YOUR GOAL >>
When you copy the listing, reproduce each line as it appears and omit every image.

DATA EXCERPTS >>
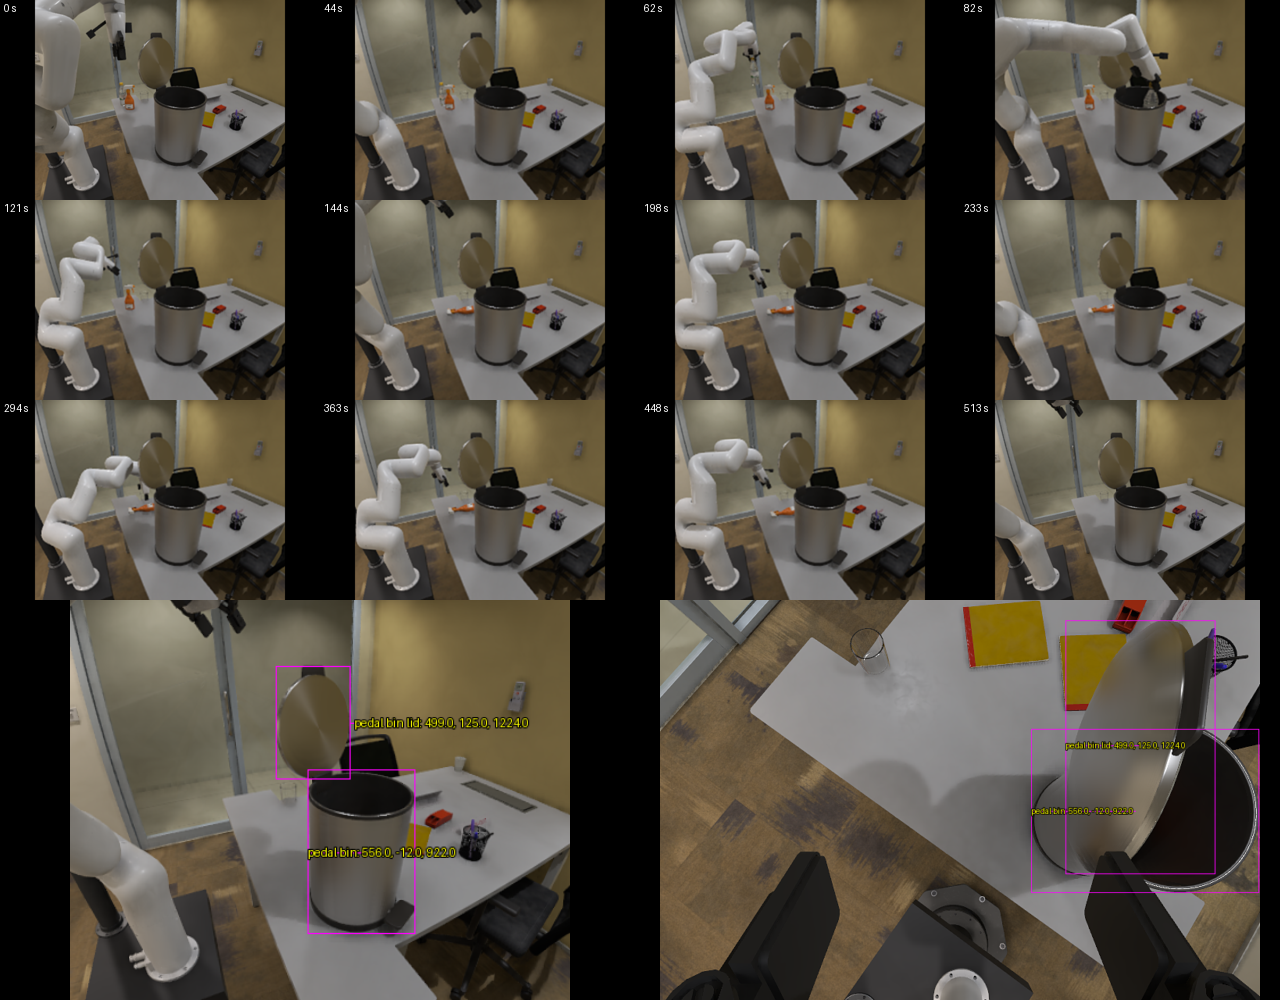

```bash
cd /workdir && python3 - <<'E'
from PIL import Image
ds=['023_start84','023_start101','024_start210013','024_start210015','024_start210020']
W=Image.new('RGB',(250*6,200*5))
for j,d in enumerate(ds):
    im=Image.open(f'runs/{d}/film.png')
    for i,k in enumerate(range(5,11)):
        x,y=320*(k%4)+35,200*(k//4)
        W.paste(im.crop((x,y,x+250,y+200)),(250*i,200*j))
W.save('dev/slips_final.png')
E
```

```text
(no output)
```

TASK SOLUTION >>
```bash
cd /workdir && python3 - <<'E'
from PIL import Image
ds=['023_start84','023_start101','024_start210013','024_start210015','024_start210020']
W=Image.new('RGB',(250*6,200*5))
for j,d in enumerate(ds):
    im=Image.open(f'runs/{d}/film.png')
    for i,k in enumerate(range(5,11)):
        x,y=320*(k%4)+35,200*(k//4)
        W.paste(im.crop((x,y,x+250,y+200)),(250*i,200*j))
W.save('dev/slips_final.png')
E
```

```text
(no output)
```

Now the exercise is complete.